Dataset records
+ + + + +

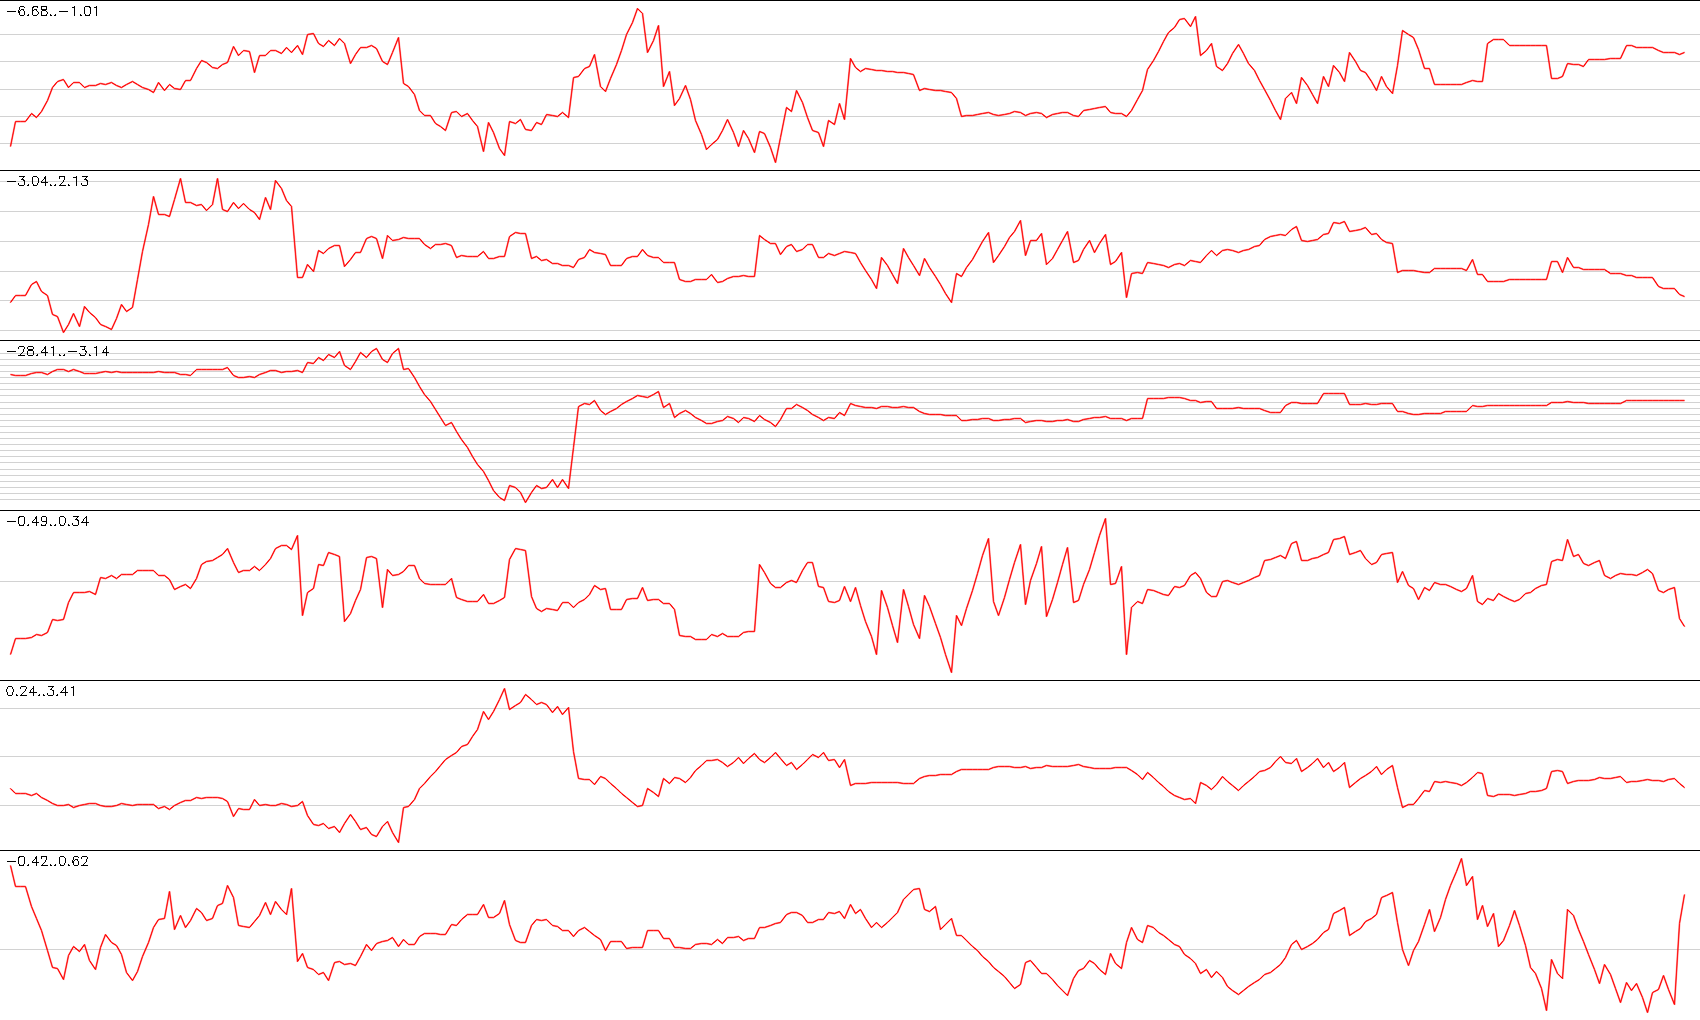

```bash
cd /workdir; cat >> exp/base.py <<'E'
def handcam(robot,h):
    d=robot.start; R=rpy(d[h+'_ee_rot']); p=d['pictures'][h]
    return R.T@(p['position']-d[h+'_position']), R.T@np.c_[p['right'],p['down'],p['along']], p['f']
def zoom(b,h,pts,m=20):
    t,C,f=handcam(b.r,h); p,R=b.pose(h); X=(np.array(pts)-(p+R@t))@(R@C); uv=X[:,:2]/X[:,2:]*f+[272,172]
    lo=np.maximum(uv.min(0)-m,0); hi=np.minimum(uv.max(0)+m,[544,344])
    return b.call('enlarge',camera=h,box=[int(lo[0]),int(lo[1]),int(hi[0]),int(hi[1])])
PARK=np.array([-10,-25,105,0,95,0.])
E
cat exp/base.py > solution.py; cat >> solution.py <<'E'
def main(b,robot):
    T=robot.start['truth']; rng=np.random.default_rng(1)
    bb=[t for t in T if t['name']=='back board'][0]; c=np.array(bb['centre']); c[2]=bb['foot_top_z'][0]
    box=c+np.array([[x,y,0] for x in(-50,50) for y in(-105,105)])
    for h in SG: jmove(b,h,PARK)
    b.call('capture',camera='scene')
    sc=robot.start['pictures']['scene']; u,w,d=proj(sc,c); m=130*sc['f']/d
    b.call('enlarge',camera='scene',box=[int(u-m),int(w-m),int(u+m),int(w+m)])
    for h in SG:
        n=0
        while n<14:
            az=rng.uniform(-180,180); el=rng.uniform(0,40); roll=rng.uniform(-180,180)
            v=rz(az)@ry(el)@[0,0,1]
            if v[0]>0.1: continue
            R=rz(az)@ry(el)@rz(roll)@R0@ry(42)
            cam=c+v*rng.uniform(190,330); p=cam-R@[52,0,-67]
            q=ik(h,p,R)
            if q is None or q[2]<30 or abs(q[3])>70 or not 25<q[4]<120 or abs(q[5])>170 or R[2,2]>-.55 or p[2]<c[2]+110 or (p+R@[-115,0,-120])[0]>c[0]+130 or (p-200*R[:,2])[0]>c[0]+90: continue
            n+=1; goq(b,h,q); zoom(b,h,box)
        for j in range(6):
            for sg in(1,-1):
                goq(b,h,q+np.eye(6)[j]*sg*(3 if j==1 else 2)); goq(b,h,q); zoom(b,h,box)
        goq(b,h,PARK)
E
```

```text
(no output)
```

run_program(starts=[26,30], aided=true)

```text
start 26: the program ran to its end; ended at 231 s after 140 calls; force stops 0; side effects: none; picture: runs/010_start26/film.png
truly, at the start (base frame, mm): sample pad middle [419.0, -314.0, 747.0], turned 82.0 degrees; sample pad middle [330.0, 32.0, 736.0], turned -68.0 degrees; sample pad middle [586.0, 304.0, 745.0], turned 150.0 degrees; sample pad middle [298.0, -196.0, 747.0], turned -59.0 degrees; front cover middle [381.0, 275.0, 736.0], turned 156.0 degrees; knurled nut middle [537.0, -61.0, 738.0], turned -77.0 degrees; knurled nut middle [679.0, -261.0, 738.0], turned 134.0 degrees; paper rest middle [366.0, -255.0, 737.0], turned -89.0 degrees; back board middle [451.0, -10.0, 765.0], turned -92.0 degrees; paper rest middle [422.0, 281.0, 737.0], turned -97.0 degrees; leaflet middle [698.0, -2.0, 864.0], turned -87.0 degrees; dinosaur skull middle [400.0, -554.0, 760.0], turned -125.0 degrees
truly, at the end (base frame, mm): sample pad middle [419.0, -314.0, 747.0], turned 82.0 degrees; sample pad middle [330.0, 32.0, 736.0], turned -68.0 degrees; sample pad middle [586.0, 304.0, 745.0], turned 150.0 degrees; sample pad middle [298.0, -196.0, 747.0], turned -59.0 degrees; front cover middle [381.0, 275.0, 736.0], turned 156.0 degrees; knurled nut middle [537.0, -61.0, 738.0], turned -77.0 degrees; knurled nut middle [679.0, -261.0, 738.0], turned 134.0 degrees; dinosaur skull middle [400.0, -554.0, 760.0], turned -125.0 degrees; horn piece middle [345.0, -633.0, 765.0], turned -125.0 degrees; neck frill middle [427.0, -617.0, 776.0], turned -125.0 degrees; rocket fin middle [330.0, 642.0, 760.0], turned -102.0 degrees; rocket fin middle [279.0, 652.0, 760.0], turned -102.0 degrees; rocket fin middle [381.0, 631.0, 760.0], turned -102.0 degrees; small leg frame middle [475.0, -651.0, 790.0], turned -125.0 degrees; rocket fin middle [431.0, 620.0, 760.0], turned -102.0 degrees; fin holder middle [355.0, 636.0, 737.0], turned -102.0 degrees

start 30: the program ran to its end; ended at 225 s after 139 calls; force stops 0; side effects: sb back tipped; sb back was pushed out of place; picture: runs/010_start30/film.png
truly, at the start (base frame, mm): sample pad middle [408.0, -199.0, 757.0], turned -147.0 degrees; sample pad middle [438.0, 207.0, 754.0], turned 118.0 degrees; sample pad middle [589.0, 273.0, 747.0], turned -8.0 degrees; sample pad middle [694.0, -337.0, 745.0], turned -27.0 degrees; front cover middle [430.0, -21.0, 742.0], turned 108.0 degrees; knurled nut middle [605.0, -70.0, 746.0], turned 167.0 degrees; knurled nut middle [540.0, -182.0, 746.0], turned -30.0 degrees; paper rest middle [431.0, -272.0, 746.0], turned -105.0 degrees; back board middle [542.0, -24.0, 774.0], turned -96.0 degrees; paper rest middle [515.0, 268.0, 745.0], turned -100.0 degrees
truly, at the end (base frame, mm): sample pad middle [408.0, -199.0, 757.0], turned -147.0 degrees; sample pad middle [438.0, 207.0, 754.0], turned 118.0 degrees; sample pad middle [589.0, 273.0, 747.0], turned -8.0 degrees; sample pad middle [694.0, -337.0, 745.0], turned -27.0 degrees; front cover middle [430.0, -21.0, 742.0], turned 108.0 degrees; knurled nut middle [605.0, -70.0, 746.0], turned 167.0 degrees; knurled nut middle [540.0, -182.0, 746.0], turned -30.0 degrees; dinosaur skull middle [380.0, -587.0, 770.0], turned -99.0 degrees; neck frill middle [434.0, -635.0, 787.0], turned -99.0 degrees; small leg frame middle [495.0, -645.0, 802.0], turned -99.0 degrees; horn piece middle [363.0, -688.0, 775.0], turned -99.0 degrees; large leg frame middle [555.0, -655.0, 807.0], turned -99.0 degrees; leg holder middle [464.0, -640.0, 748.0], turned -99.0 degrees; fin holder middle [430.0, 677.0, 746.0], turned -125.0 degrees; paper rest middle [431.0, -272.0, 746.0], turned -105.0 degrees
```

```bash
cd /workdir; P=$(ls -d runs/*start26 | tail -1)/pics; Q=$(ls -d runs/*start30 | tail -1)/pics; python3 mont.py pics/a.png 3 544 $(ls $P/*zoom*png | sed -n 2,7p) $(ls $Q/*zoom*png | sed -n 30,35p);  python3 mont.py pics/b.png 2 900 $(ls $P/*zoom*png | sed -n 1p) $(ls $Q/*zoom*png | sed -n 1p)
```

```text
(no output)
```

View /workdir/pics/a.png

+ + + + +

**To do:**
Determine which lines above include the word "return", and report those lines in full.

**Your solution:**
    return R.T@(p['position']-d[h+'_position']), R.T@np.c_[p['right'],p['down'],p['along']], p['f']
    return b.call('enlarge',camera=h,box=[int(lo[0]),int(lo[1]),int(hi[0]),int(hi[1])])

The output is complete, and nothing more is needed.